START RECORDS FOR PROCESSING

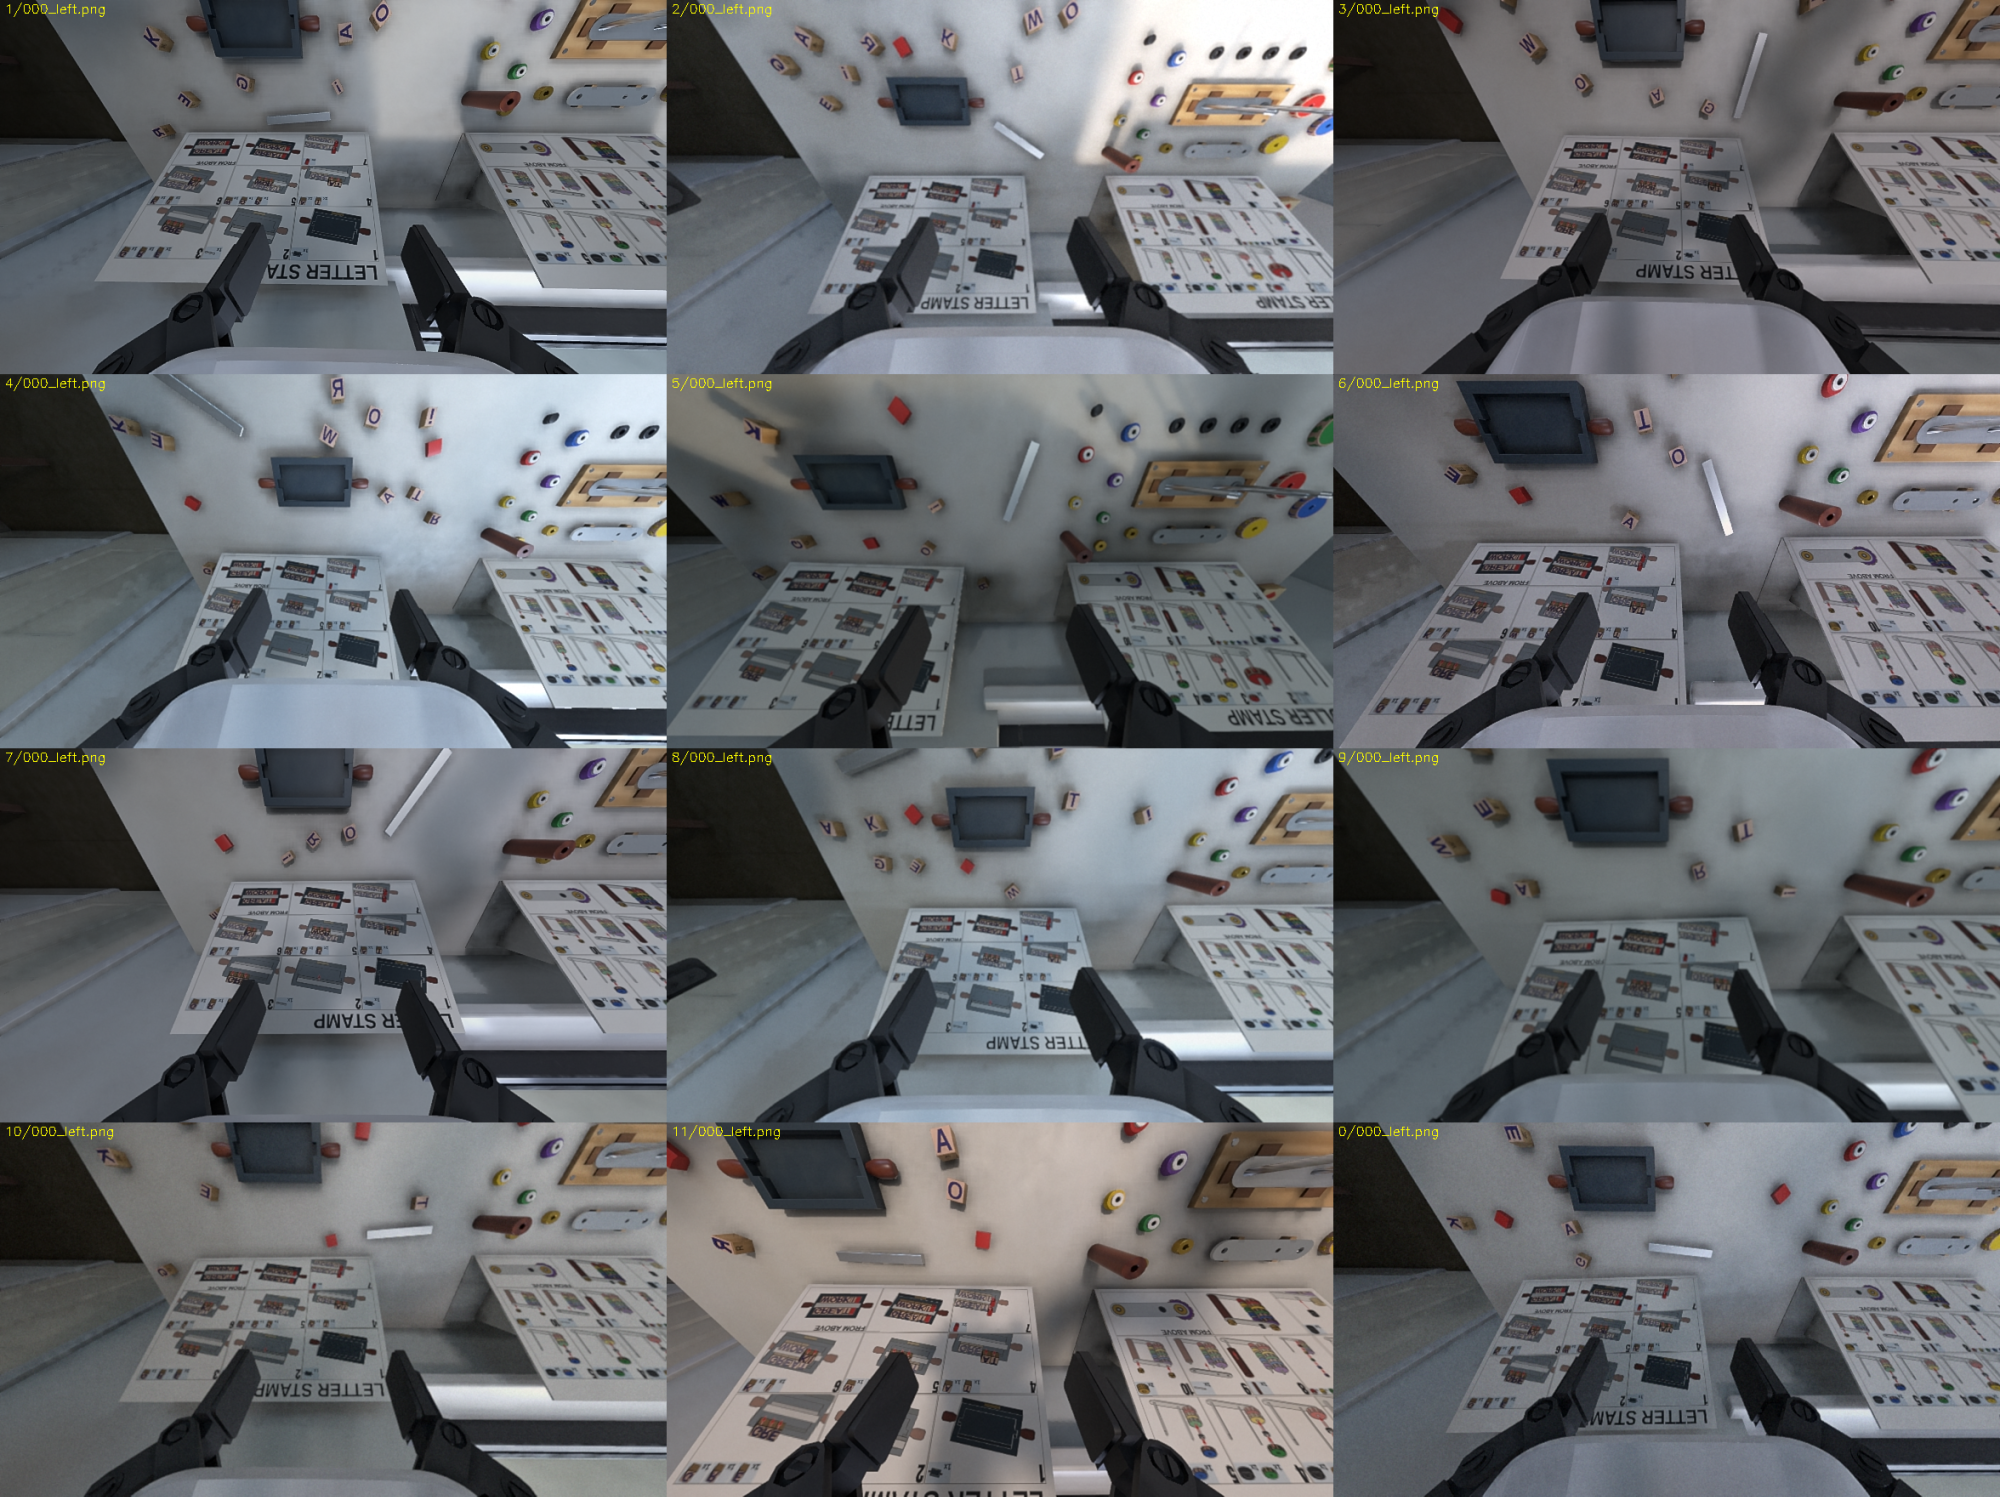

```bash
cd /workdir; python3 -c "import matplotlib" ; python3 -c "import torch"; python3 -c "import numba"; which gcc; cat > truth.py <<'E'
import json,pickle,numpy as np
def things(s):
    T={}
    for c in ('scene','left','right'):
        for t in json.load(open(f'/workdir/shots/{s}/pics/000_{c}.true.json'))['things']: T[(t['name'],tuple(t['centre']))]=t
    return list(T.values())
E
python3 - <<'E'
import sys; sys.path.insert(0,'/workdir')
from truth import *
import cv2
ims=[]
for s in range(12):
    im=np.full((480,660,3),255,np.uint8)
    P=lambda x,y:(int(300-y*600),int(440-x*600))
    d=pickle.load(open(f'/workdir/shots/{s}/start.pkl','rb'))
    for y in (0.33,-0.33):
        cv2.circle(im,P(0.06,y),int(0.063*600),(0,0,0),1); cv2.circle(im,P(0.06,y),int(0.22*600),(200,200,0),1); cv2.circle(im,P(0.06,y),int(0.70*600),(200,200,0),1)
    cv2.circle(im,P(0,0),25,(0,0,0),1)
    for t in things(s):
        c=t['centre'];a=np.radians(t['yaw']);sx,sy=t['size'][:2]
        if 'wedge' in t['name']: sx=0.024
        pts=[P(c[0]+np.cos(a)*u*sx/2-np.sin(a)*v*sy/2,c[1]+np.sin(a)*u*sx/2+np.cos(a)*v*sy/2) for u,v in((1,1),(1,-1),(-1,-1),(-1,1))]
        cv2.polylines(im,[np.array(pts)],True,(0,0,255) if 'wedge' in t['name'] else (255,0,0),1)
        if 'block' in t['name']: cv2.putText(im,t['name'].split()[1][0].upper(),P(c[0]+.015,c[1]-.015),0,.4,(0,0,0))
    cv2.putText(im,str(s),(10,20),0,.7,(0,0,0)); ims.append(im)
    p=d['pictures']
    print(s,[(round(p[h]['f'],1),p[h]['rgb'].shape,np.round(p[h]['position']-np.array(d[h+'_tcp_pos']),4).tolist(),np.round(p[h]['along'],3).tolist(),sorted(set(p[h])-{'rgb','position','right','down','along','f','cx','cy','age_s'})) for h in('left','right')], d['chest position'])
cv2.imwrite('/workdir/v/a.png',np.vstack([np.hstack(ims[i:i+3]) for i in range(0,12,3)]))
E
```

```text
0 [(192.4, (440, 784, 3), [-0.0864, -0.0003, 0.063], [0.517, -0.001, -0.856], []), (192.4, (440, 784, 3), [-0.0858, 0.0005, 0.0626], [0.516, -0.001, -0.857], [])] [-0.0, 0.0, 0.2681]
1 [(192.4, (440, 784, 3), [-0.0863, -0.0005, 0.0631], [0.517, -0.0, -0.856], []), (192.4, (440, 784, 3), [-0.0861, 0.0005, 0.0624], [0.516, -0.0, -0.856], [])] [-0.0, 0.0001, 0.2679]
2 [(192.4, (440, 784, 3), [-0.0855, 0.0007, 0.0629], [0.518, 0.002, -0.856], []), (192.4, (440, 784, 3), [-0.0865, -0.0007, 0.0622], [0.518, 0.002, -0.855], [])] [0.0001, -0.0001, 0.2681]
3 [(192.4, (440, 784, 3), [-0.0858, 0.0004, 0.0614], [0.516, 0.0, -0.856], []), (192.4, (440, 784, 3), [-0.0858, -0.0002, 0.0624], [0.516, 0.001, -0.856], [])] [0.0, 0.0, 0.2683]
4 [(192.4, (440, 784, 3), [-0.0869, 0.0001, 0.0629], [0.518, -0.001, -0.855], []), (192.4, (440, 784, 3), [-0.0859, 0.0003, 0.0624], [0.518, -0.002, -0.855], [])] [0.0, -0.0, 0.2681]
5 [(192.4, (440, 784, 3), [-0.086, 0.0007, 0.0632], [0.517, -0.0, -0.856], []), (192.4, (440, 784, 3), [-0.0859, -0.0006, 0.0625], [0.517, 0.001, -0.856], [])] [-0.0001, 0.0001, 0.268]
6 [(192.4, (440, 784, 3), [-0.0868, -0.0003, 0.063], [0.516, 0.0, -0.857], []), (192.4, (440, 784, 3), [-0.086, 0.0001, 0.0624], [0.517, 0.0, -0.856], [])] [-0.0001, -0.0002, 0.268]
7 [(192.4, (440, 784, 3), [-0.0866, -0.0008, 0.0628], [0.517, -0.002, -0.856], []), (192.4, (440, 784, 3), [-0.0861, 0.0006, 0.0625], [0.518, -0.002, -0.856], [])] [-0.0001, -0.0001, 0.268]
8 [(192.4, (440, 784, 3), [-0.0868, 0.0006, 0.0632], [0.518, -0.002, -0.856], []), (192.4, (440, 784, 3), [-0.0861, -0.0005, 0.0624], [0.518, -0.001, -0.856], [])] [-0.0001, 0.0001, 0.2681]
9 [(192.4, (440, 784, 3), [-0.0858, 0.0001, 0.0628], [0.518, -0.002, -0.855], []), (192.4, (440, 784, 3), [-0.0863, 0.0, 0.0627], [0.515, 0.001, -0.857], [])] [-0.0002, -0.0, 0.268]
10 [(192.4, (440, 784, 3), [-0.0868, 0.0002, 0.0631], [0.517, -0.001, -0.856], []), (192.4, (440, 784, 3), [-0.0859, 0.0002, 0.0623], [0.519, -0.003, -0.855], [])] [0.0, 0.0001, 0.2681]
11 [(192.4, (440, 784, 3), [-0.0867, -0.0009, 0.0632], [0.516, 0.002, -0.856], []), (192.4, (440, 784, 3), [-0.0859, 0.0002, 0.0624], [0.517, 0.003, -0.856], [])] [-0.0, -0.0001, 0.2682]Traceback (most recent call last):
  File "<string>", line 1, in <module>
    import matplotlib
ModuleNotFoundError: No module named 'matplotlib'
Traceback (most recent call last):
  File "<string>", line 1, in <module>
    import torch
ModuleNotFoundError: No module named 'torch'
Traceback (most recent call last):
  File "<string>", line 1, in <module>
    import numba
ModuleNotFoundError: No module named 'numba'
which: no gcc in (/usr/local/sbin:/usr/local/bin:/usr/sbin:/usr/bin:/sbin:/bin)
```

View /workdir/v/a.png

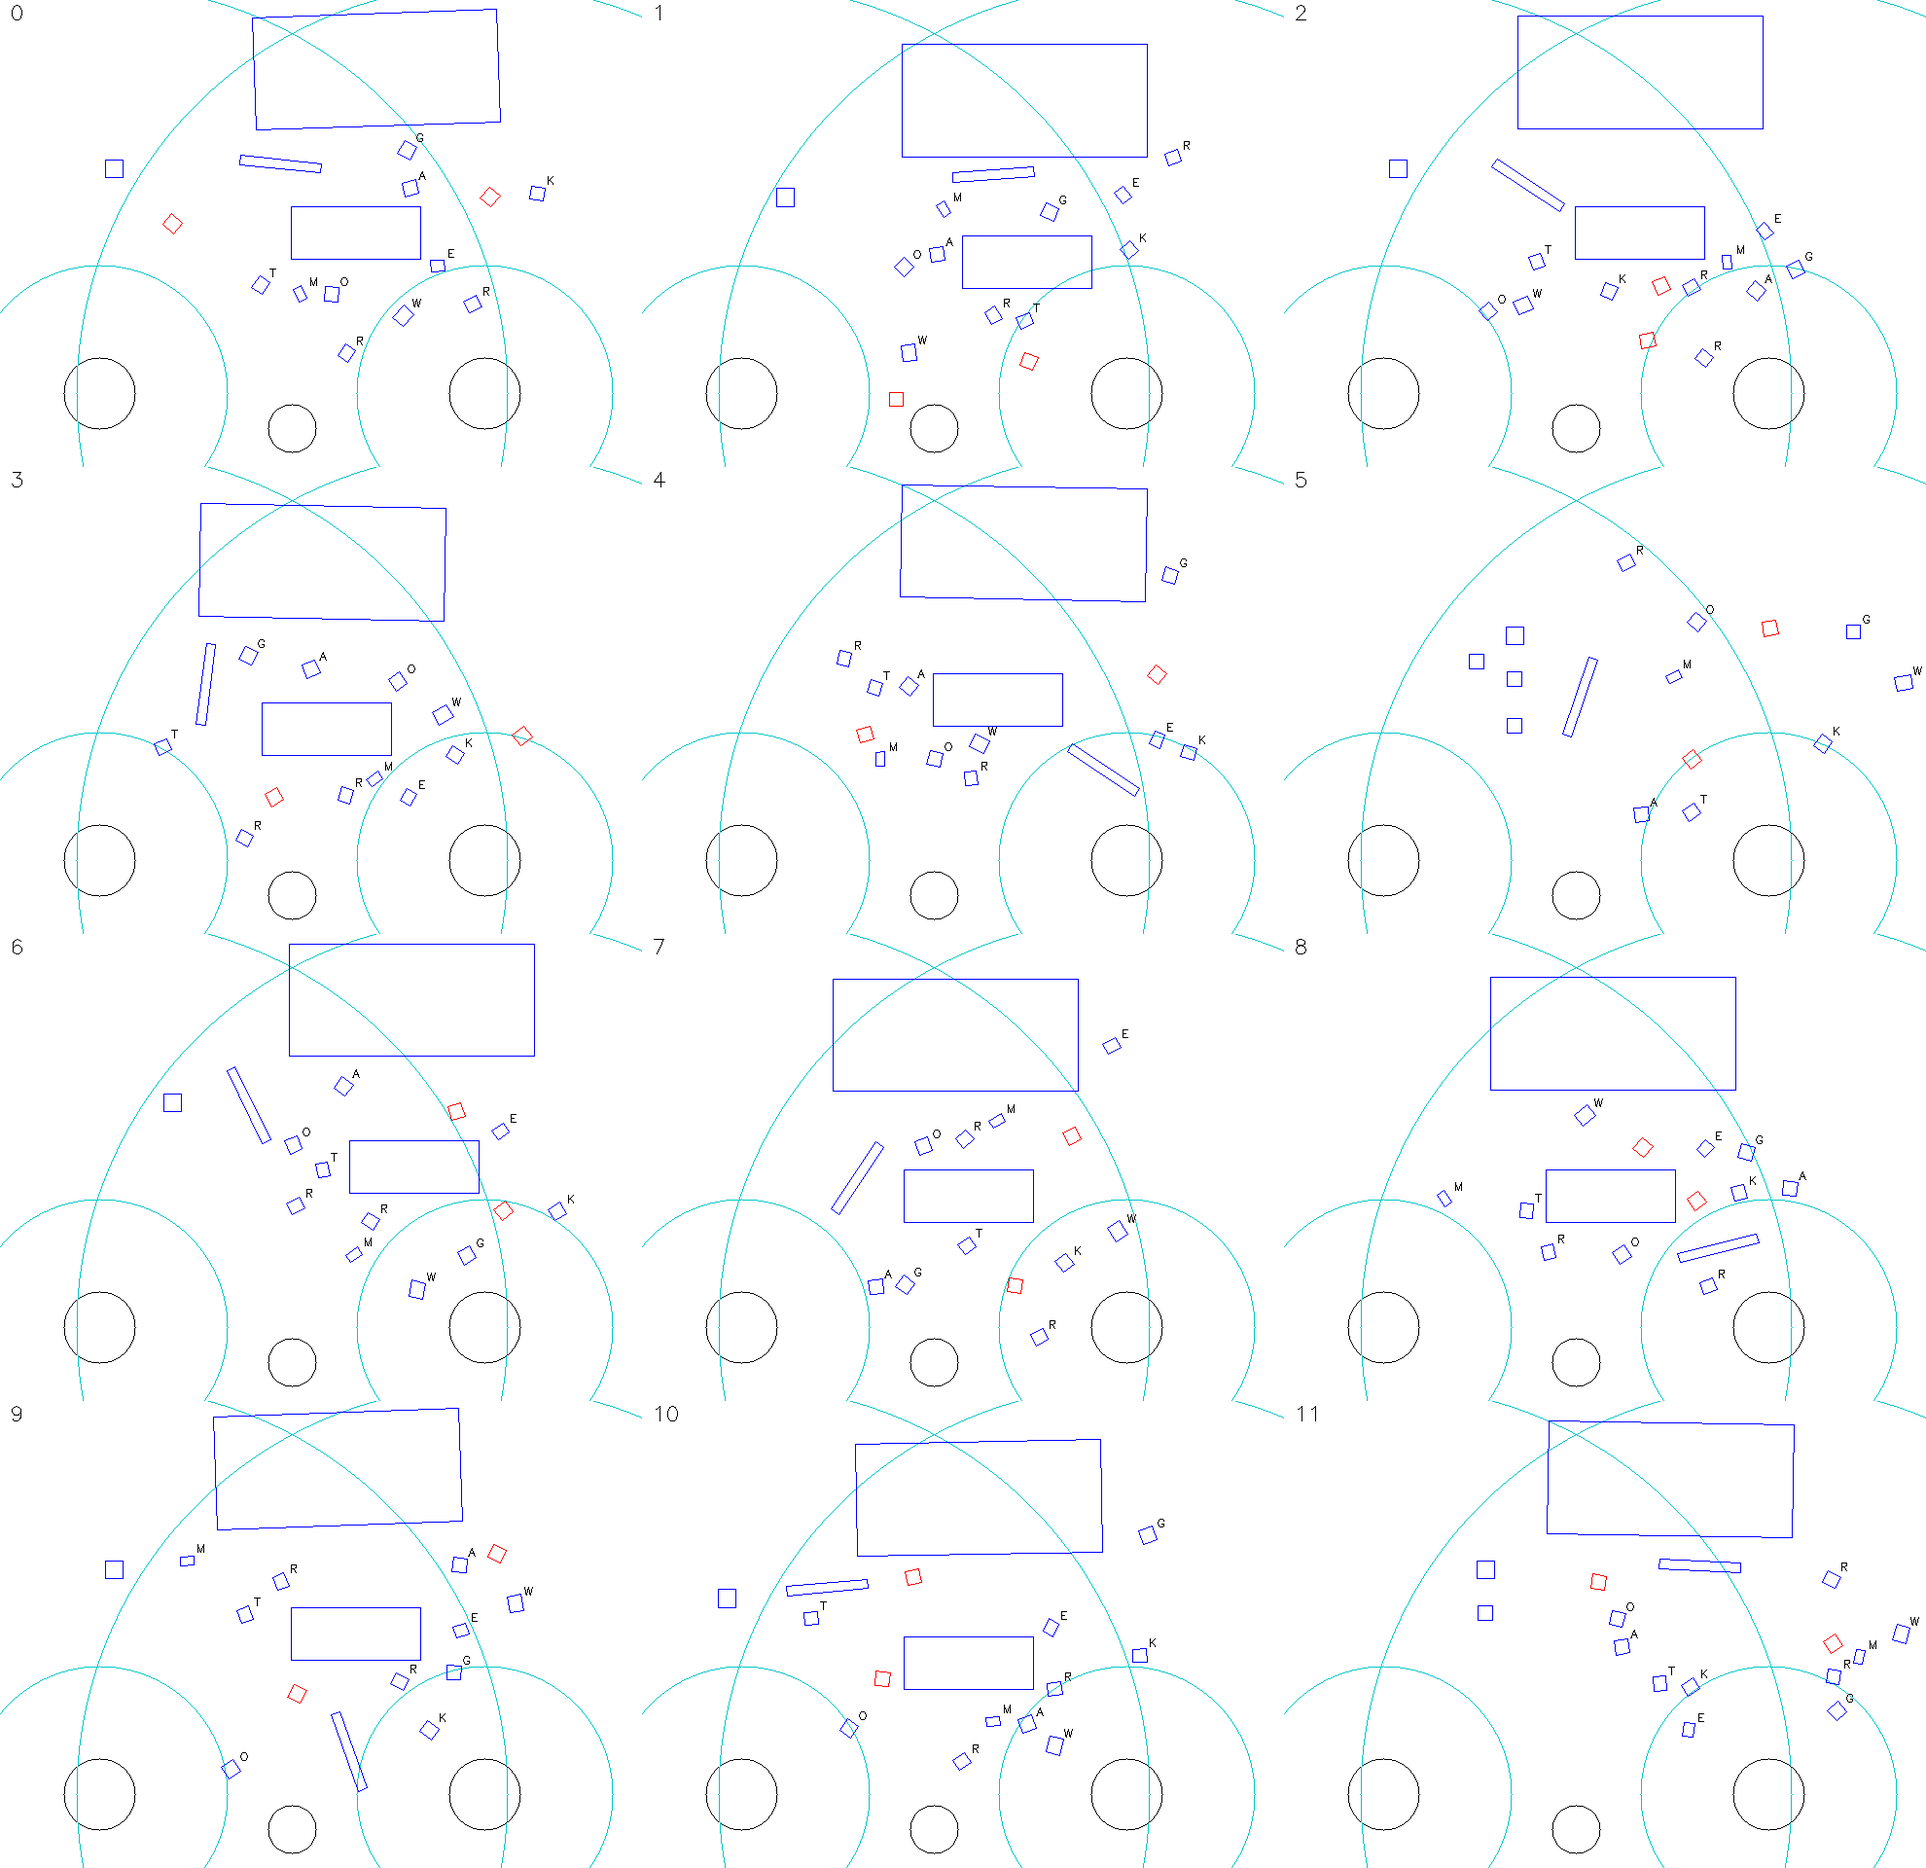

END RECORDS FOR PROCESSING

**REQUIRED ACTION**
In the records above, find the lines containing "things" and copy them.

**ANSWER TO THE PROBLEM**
def things(s):
        for t in json.load(open(f'/workdir/shots/{s}/pics/000_{c}.true.json'))['things']: T[(t['name'],tuple(t['centre']))]=t
    for t in things(s):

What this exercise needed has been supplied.